DNA was extracted from sputum using QIAamp DNA midi kit (Qiagen). Tumor somatic mutations were investigated by target-sequencing using a custom Ion Ampliseq™ Panel (ThermoFisher Scientific), containing hotspot regions of 14 genes frequently mutated in solid tumors (including EGFR). Multiplex amplification was performed with 10 ng of DNA using Multiplex PCR Master Mix (Qiagen) and high-throughput sequencing was performed using Ion Proton platform. Somatic mutations were considered if the variant allele was present in more than 0.5% of the reads, considering a minimum coverage depth of 20,000X. A medium coverage of 172,524X was obtained in the five samples.
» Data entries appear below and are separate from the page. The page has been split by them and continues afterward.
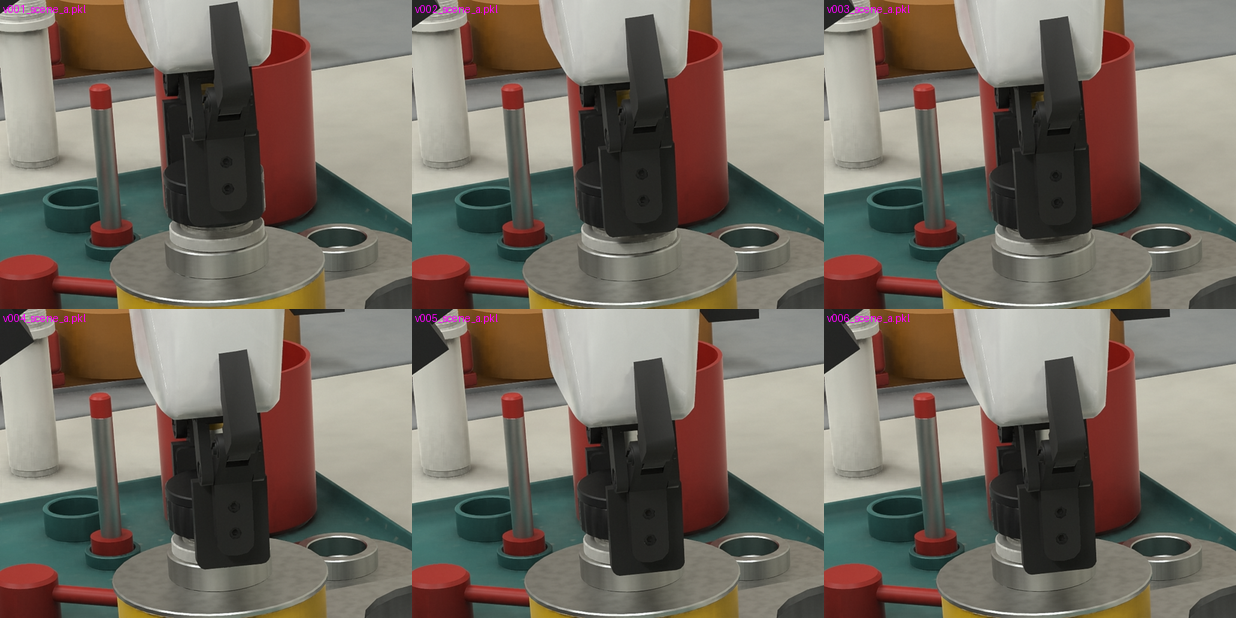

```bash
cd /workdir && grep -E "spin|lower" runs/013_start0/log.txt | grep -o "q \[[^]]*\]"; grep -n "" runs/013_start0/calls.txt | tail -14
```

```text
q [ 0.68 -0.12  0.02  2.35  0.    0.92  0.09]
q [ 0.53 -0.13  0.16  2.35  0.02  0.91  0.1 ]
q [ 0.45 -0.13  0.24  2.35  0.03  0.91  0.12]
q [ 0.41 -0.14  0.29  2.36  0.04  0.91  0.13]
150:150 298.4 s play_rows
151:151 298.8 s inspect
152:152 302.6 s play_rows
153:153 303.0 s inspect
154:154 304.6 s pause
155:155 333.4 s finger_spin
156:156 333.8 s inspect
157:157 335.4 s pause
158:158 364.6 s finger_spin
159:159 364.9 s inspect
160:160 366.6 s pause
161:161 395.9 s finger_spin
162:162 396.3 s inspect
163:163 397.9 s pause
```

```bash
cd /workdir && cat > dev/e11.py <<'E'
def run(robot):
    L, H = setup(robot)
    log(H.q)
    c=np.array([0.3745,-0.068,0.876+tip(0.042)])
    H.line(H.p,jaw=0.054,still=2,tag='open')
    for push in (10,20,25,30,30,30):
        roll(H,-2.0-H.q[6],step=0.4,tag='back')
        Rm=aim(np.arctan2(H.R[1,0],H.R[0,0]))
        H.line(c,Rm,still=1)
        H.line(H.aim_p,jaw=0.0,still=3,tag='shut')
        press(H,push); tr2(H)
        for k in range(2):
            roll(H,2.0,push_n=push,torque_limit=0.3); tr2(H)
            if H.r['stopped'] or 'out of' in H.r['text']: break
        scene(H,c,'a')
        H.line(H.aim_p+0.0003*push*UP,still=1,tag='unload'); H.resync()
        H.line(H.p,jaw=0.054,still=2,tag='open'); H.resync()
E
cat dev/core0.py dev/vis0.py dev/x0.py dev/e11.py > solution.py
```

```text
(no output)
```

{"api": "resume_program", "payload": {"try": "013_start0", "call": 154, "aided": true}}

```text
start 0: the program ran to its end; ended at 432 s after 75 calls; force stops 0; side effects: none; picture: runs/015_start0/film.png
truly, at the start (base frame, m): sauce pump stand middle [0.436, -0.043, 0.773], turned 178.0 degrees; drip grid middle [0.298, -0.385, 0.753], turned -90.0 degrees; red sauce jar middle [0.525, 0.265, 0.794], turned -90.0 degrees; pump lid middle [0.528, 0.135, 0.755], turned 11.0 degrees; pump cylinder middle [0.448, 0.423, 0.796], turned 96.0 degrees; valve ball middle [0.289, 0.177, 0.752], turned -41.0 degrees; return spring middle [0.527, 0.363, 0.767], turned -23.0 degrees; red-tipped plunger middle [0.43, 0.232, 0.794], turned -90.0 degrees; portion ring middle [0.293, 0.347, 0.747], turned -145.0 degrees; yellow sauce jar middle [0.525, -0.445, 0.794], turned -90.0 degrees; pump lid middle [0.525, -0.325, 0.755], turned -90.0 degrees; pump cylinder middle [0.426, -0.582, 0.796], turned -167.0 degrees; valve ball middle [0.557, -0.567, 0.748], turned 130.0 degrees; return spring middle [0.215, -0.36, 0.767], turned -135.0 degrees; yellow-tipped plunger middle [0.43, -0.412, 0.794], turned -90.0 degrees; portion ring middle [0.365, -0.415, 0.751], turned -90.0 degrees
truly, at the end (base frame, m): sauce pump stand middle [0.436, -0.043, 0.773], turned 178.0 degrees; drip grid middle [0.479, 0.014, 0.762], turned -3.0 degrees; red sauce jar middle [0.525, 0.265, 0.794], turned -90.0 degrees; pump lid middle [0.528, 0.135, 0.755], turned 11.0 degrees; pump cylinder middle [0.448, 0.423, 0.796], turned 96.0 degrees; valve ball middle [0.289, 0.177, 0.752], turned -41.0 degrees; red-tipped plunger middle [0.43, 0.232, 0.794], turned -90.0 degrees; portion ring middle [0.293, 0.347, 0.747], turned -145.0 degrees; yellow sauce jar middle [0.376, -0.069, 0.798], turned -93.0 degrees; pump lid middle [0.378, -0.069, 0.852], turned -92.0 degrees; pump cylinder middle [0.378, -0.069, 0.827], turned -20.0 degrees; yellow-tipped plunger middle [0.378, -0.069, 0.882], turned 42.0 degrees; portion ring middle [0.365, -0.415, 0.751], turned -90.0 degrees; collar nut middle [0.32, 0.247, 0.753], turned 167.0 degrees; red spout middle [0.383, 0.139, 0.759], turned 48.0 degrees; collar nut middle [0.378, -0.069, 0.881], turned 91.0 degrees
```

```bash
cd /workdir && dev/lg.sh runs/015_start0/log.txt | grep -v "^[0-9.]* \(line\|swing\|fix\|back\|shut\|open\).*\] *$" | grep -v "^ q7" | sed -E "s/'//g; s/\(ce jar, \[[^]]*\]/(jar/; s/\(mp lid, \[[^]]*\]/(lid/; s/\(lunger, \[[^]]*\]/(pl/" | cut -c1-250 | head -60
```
We detected mutations in 3 out of 5 sputum samples of patients with previously known driver mutations (two exon 19 deletions and one exon 18 G719A in EGFR). The highest frequency was detected in the only patient with spontaneous sputum collection (23%).The other two mutations were detected in low frequencies (0.5 and 0.6%) in samples derived from sputum induction. We found T790M in one patient positive for T790M in ctDNA isolated from plasma.
These preliminary findings indicate that driver mutations can be identified in sputum routinely obtained from sputum samples. Thus, the ability to examine sputum might provide a convenient source of sampling and may be adapted for future large-scale screening.